Ahora, en la quinta historia, hay un taxi frenando repentinamente. Dentro del auto, el hombre acalorado del segundo relato saca su cabeza por la ventanilla para ver por dónde está. La calle que en días laborales es pasarela de comerciantes y oficinistas, hoy luce como un garabato de estadio. Un grupo de muchachos ha transformado una botella vacía en pelota de futbol y hacen aquello que mejor saben hacer, jugar. Los gritos de los conductores por tener que detenerse parecen incentivarlos aún más a continuar con el partido. Las amenazas y el escándalo de las bocinas, que feroces rugen como leones listos para atacar, son un remedo de hinchada enloquecida esperando un gol o reclamando una falta. El pasajero al percatarse de lo que acontece, lanza un billete de cincuenta pesos al conductor y se desembarca.

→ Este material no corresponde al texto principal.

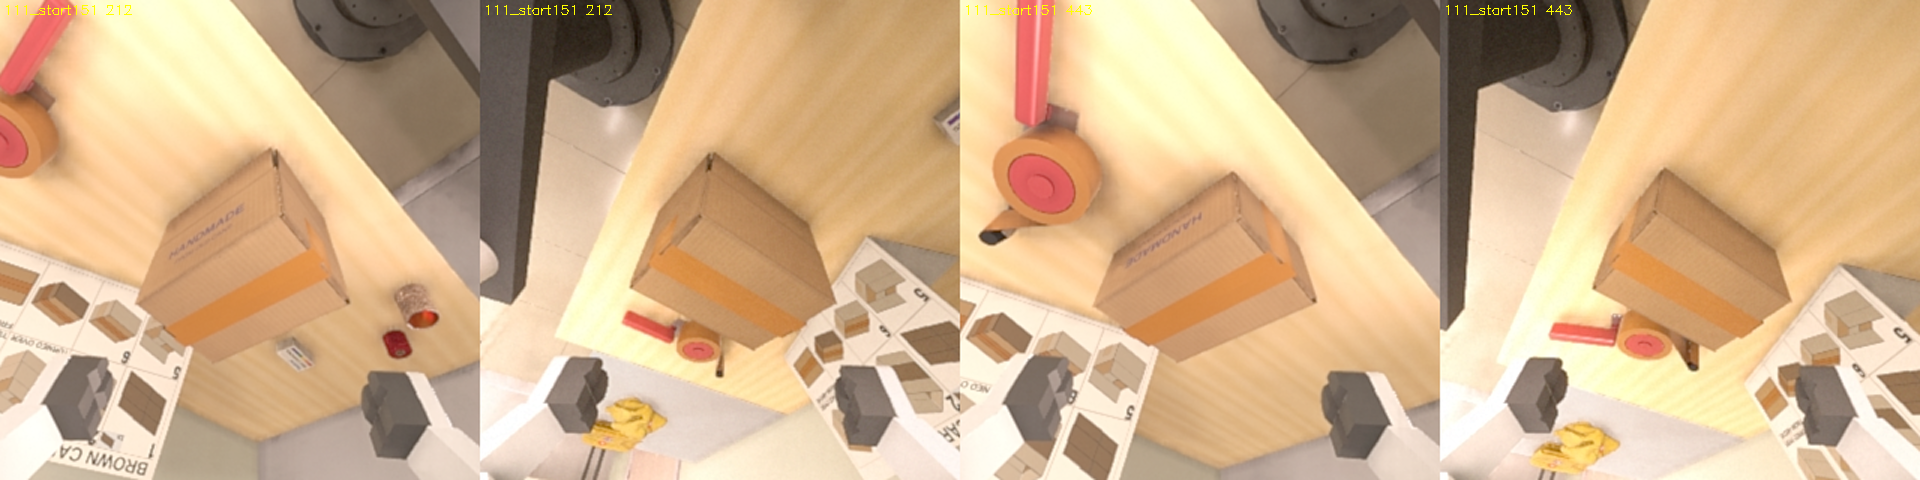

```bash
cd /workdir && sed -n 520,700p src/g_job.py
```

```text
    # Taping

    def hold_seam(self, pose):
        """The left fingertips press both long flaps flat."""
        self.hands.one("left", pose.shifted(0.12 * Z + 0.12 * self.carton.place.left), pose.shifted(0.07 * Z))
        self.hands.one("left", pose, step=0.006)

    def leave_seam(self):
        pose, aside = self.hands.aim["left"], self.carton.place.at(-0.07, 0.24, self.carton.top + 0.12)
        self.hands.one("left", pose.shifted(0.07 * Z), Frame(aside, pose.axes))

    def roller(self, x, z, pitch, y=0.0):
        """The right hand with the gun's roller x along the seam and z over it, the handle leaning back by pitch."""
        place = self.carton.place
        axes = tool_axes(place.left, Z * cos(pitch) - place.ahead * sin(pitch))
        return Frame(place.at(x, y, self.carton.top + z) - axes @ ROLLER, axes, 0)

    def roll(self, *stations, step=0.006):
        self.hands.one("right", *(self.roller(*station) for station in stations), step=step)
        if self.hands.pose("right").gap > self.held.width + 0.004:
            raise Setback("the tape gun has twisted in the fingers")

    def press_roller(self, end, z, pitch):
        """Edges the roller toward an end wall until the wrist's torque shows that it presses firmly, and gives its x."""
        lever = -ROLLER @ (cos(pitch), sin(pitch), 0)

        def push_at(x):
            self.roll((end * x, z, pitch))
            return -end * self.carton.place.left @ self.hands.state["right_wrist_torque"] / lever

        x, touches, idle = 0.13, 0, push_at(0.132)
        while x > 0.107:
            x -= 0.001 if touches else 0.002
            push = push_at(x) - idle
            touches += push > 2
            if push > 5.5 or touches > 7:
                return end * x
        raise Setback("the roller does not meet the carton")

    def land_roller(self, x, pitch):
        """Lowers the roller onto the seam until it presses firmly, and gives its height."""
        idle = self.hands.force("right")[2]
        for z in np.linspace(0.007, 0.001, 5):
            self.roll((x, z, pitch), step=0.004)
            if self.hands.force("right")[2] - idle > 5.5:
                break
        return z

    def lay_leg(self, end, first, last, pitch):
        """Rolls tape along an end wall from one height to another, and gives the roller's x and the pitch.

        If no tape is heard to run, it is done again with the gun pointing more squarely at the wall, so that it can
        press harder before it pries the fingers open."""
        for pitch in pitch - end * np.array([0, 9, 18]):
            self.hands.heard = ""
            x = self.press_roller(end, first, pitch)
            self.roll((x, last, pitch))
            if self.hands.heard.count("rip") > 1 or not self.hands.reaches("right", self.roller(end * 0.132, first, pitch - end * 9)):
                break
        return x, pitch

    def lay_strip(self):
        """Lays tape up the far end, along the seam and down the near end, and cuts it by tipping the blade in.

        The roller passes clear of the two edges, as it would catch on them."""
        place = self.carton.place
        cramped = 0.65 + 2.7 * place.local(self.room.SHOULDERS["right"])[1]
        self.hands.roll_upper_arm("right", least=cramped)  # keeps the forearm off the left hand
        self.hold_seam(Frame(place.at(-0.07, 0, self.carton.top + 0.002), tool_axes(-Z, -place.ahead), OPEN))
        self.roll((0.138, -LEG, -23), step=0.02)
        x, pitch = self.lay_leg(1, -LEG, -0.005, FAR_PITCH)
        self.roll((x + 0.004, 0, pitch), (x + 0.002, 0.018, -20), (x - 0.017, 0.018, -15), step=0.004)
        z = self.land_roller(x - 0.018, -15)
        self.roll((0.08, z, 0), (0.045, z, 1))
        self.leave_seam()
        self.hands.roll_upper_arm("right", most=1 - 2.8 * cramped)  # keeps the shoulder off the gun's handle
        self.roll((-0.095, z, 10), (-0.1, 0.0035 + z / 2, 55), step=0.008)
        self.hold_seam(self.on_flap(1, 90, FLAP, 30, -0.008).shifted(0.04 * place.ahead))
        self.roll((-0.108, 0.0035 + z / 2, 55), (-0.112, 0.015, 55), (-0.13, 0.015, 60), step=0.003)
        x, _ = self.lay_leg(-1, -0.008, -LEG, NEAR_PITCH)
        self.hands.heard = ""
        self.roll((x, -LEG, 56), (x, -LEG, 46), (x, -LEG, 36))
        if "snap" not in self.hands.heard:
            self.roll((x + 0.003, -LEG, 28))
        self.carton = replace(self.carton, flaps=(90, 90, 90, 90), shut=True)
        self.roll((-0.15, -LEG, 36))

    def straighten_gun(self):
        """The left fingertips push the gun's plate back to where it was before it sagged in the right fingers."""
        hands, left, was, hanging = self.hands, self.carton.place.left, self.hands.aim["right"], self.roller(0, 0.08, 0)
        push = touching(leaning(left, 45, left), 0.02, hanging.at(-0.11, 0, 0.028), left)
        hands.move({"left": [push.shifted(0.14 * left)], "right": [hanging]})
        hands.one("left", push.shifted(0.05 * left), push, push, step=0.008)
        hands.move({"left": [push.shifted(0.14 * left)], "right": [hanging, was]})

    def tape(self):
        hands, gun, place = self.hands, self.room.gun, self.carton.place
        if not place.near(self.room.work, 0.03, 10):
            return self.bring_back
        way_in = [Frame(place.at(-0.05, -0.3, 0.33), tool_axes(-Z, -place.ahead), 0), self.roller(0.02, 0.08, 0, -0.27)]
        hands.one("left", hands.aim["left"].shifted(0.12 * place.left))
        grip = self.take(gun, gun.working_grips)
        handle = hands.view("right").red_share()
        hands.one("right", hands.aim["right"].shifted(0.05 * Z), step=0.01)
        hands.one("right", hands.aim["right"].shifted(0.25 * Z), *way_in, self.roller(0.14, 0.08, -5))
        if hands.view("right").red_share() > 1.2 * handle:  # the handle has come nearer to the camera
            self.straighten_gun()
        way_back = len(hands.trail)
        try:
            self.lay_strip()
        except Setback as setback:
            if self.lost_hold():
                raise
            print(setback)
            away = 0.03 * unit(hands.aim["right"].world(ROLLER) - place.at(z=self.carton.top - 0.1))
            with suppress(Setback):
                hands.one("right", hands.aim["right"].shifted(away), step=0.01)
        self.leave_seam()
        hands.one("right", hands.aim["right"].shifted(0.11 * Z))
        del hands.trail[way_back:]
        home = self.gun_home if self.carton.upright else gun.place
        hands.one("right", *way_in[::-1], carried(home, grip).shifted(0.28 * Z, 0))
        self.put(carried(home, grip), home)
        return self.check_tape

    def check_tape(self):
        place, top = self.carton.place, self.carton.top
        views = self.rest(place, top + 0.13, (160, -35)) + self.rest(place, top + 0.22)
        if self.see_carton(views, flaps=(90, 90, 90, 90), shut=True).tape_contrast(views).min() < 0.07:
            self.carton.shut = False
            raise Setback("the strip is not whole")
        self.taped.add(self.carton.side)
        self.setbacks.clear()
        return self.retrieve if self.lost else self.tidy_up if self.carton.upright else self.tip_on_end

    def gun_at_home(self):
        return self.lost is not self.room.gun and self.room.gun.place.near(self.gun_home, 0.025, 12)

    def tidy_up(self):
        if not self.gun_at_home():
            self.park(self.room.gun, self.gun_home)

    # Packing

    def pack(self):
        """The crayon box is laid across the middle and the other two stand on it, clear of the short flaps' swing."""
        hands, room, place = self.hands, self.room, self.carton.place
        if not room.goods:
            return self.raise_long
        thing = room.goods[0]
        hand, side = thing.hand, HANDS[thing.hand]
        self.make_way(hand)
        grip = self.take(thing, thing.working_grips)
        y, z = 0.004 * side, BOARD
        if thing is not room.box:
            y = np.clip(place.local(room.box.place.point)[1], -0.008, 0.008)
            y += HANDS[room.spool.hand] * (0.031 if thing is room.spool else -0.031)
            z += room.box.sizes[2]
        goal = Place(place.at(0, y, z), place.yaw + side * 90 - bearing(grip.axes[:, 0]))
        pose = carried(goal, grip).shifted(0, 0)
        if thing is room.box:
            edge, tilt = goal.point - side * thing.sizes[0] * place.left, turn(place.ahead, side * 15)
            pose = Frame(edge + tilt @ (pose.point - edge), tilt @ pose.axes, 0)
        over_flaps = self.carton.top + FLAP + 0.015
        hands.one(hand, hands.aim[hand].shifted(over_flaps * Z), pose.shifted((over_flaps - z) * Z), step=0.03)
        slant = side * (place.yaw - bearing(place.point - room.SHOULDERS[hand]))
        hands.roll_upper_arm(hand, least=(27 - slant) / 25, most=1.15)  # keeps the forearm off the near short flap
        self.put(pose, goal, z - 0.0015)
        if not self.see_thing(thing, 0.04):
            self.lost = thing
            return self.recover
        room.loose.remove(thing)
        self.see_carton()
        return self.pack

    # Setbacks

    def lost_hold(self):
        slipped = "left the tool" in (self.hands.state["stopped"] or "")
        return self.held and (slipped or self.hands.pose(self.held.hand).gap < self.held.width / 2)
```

Piensa en correr, lo cual parece sencillo pero con aquel sol veraniego besando a la ciudad y aquellos inusuales zapatos, correr más que una solución sería un problema.

Mientras tanto en el local, Don Julio se arma de valor para interrumpir a las señoras pero ya en aquel momento todas se han enterado de la mancha de chocolate en uno de los vestidos, y en una guerra de índices se atacan mutuamente. Apabullado entre los gritos de los chicos, el escándalo de sus madres e incapaz de enfrentar a Amanda, Don Julio vislumbra una puerta trasera y como cucaracha a punto de ser pisada sale corriendo. Lo que da pie a la sexta parte.

El ahora ex pasajero intenta atravesar la Plaza Central para llegar al local. A medida que se sumerge en ese coctel de niños, árboles y mascotas pasar desapercibido más que una hazaña comienza a parecer un verdadero milagro. Con el reflejo del sol su ropa luce aún más colorida, talvez por eso una bola de pelos marrón comienza a seguirlo. Es un perro mediano que por ojos tiene dos canicas blancas que saltan parpadeantes. El animal, apenas tiene oportunidad, con sus dos patas delanteras se aferra a aquel llamativo pantalón, mientras que con la trasera tambaleante se apoya contra el césped. En sus ojos se puede notar cómo extraña la estabilidad que le brindaba la cuarta pata, ahora ausente. Ernesto lo ve asqueado. Aquél perro muestra esa simpatía que él jamás ha sido capaz de sentir por su propia especie. Recuerda que inútilmente intentó sentirla cuando nació su hijo o cuando falleció su hermana. Es esa simpatía ajena, ahora con forma de perro, la que le revela su propia incapacidad. Ernesto vuelve a sacar el pañuelo, pero esta vez ya no es sudor lo que rueda por su mejilla. Ahora ve su reloj, la una menos diez, alarmado no puede creer que realmente llegará tarde al evento. Mientras camina, sin entender por qué, piensa en Catalina y en la mitad del pan, ese algo de queso y el poco de café que le había dejado aquella mañana sobre la mesada. Recuerda como con la boca escarchada de migas sonrió en agradecimiento como si ella hubiese estado observándolo. También recuerda aquella sensación de resignación que lo invadió al colocarse la misma camisa de la cual se había liberado la noche anterior y luego aquellos pantalones que lo hacían lucir diminuto y que permanecían de pie únicamente gracias al par de tirantes que el tiempo se había encargado de envejecer. Camina y recuerda, hasta que recuerda tanto que por poco olvida caminar. 


Con un pitazo el Campeonato barrial finaliza, la Plaza Central poco a poco vuelve a quedar desolada, ahora son los amantes los que llegan entusiasmados a recorrerla. En este séptimo relato el perro cojo ahora lame una mano temblorosa, Don Julio baja la mirada y de repente le parece encontrarse con un ser aún más asustado y confundido que él, sonríe. Por otro lado, las alargadas zapatillas de Ernesto finalmente pisan el local, los presentes enmudecen. Incluso Amanda, quien está amenazando a los otros niños con penitencias ha quedado inmóvil y lleva al tan esperado invitado a la tarima, donde un micrófono y muchos globos aguardan por él. Apenas los chicos lo ven subir al tablón se alegran y corren en busca de un buen lugar donde mirar el espectáculo. Las madres, aunque ya no discuten, aún lucen molestas y algunas manifiestan querer irse al mismo tiempo que se acomodan nuevamente en sus asientos. Un niño osado pregunta por qué peleaban pero todas al unísono lo enmudecen con un fuerte y claro ¨ ¡cosas de adultos!¨.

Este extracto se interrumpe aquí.